Pada penjual soto itulah Ninuk masuk ke dalam warungnya. Walaupun warung ini kecil dengan dua bangku panjang untuk dipakai pembeli makan dan duduk di sana. Namun tempatnya rapi dan bersih.
Keadaan di sekeliling tempat itu tampak ramai menjelang tengah hari. Sampai Ninuk mulai menghapal mobil Pajero hitam yang melintas pelan di depan rumah sakit. Mobil Pak Leon! Walaupun daerah ini mulai berkembang pesat pembangunannya dalam lima tahun terakhir ini. Namun masih jarang orang mempunyai mobil mewah seperti itu untuk kegiatan sehari-hari atau bepergian.

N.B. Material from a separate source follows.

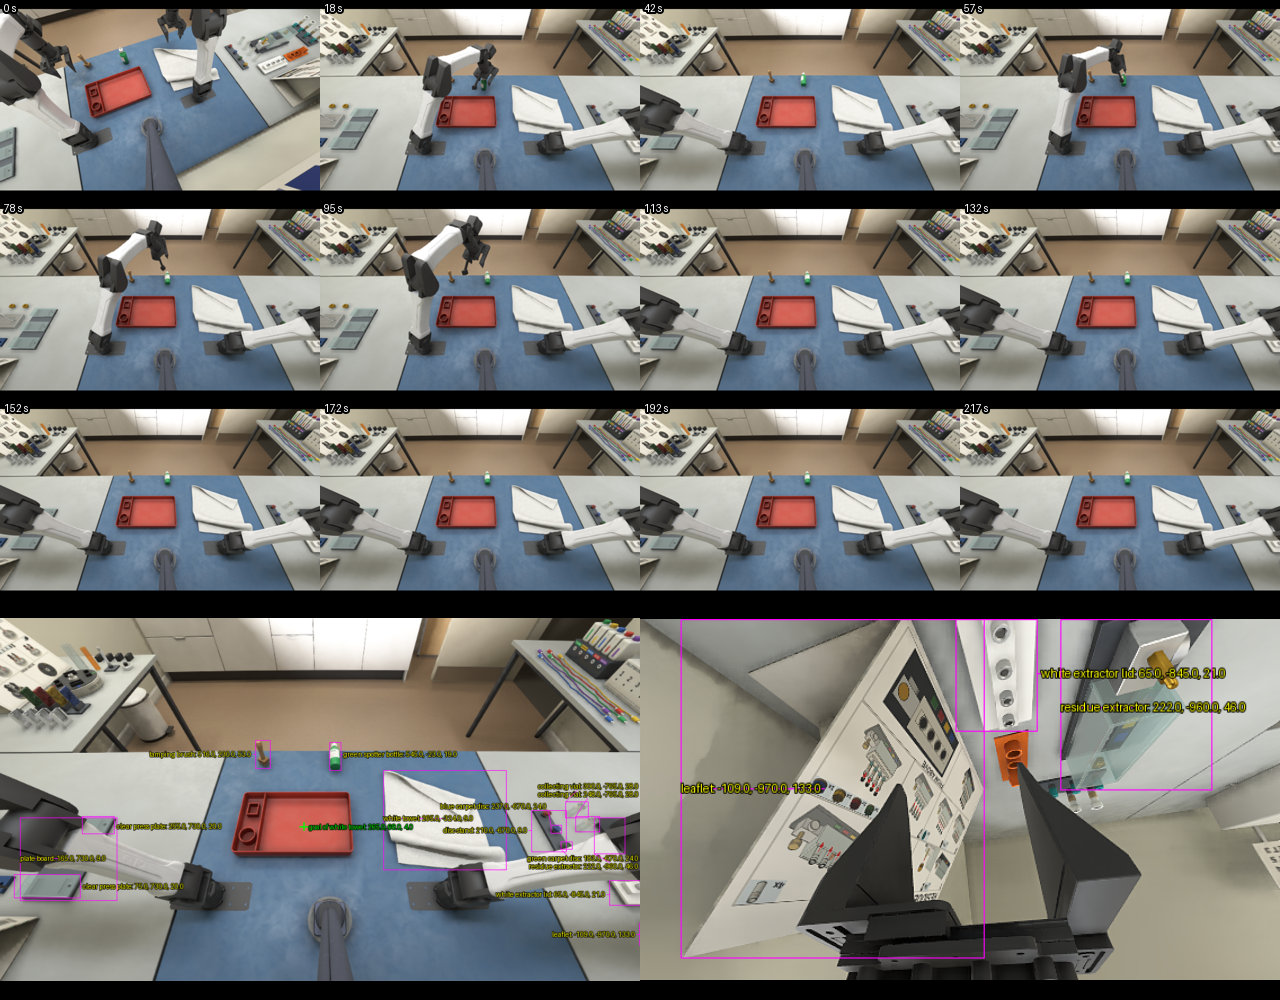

Mungkin lainnya halnya dengan penduduk kota yang sangat menjaga gengsi. Jadi jenis mobil itu dengan mudah berseliweran di jalan raya.
Ninuk cepat membayar semangkok nasi soto dan es teh manis yang telah dia habiskan untuk makan siangnya kali ini. Maklum dua kali Asti menikmati makanan dari rumah sakit, sudah menghilangkan selera makan Ninuk saja melihatnya.
" Ninuk! " panggil Pak Leon.
"'Eh, Pak Leon?" ujar Ninuk tergagap menyambut salam dari pria tampan itu.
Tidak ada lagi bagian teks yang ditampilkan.